In the 3-minute video, which features Jain walking down a suburban street talking to the camera, the 34-year-old congressional aspirant says, “There are a lot of great candidates in this race,” but outlines three reasons why voters should consider him:
- All of his campaign events are free and he does not accept contributions from political action committees
- His campaign is run entirely by volunteers
- He has workshopped an array of policy solutions developed by a cadre of volunteers, including Medicare for all, free college tuition and a $26 an hour minimum wage.
“That means you can hold me accountable because I’ve made my commitments clear,” he said.
If Jain’s name is familiar, it’s because he sought the Democratic gubernatorial nomination last year using the same themes and campaign tactics. He wound up finishing seventh with 13,784 votes, good for just over 2%.
In 2018, Jain competed in the massive Democratic primary for four at-large seats on the Montgomery County Council, impressing political professionals and more seasoned contenders with his energy and life story, as the son of immigrants and a cancer survivor. He finished eighth in a field of 32 candidates.

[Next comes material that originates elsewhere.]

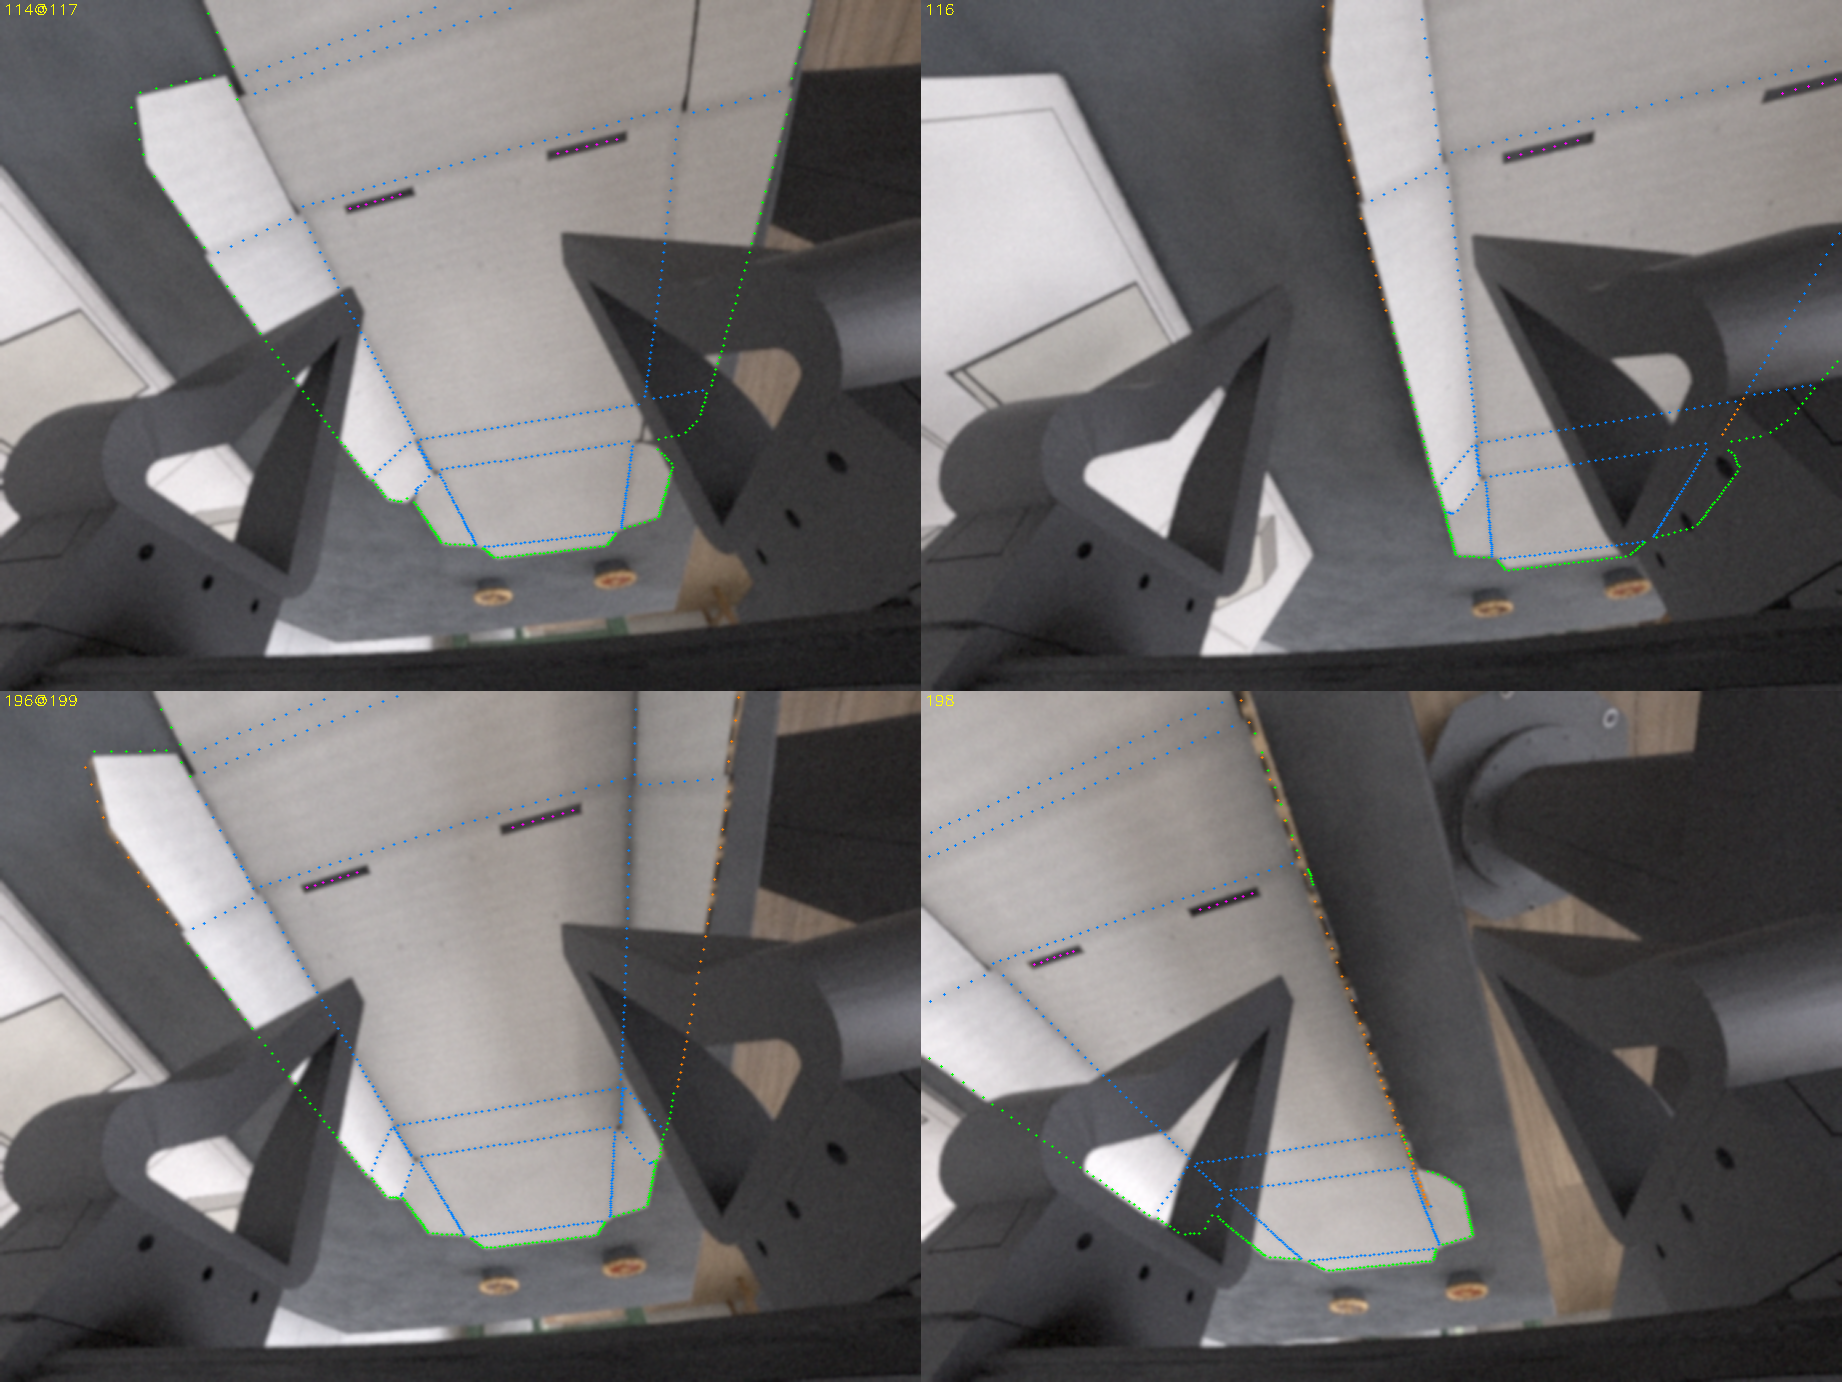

If Jain is elected to the open congressional seat, which U.S. Rep. David Trone (D-6th) is giving up to run for Senate, Jain would be the first millennial and the first Asian-American elected to Congress from Maryland. But he once again finds himself in a crowded Democratic primary, with 11 candidates and counting.
For this race, Jain has the support of the Maryland Forward Party, a new political advocacy group affiliated with 2020 Democratic presidential candidate Andrew Yang, dedicated to political reform.
“Ashwani represents the next generation of leaders not willing to subscribe to the entrenched rules of the two major parties,” said Brandon Barrett, Maryland Forward’s vice chair. “He’s undoubtedly a progressive candidate but shares our firm belief in a bottom-up and citizen led approach.”
Maryland Forward has already aligned with another candidate seeking the Democratic nomination in the 6th District, businessman Stephen R. McDow II.